Hôpital de Bourlamaque (1941)
Source : Coll. Raymond Séguin
Hôpital Saint-Sauveur (1950)
Source : Coll. SHVD-Armand Beaudoin






CONTRAT D'EMBAUCHE-TYPE

       

Les infirmières de colonies étaient choisies par le Ministère de la Santé pour prendre en charge une colonie. Le 27 décembre 1940, Eva Morin obtenait un contrat qui contenait 7 clauses. En voici les grandes lignes:

 

1.

Votre traitement sera de $60.00 par mois, à compter du 1er janvier 1941, mais vous devrez voir vous-même à vos frais de pension.
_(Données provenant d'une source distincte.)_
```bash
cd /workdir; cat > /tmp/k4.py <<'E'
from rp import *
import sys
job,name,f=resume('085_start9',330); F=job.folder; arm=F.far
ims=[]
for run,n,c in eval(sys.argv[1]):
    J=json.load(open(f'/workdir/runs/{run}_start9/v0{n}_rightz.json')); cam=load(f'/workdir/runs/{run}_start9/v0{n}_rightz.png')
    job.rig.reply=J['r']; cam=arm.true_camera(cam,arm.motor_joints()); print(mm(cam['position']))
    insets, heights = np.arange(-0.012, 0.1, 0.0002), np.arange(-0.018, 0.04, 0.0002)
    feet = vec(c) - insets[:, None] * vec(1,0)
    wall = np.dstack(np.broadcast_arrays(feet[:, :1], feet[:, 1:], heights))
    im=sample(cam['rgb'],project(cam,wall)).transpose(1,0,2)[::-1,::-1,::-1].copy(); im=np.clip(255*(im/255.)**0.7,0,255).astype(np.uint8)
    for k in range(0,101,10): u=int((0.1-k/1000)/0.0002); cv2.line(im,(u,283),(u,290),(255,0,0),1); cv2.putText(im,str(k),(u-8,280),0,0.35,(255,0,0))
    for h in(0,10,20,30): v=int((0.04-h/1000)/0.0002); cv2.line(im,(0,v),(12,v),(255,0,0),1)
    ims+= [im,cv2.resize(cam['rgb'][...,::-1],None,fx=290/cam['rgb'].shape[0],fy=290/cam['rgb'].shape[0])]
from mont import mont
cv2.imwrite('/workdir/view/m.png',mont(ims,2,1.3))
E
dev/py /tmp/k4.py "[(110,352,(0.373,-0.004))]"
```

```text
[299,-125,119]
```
Cependant, le dispensaire-résidence de la colonie où vous aurez à faire du travail, sera mis à votre disposition comme logement.

2.

Il est entendu que vous devrez prodiguer vos soins gratuitement à tous les colons et autres indigents de votre territoire. Mais afin d'éviter les abus, vous pourrez réclamer un montant juste et raisonnable à ceux qui seront en état de vous payer, comme compensation pour le prix des médicaments que vous aurez à distribuer. Vous pourrez aussi demander un prix raisonnable pour les accouchements, à toutes les personnes qui seront en mesure d'assumer cette obligation, selon l'état de fortune de chacun.

3.

Vous devrez vous efforcer de promouvoir en tout temps les principes généraux d'hygiène publique, surveiller attentivement l'éclosion des maladies contagieuses et donner les soins ordinaires aux colons indigents.

4.

Vous devrez faire savoir à la population que vous serez à sa disposition pour les consultations, chez-vous dans l'avant-midi, l'après-midi, vous devrez visiter les patients à domicile.

5.

Chaque samedi après-midi, vous devrez nous adresser ici un rapport du travail que vous aurez fait dans la semaine.

6.

Il faudra vous efforcer de réduire au strict nécessaire l'hospitalisation des patients. Dans chaque cas, indiquer bien clairement les raisons qui justifient l'hospitalisation et adresser une recommandation écrite de votre main à la Supérieure de l'hôpital.

7.

Quand à l'achat des médicaments et instruments de chirurgie, Monsieur le docteur Émile Martel vous en dressa une liste complète.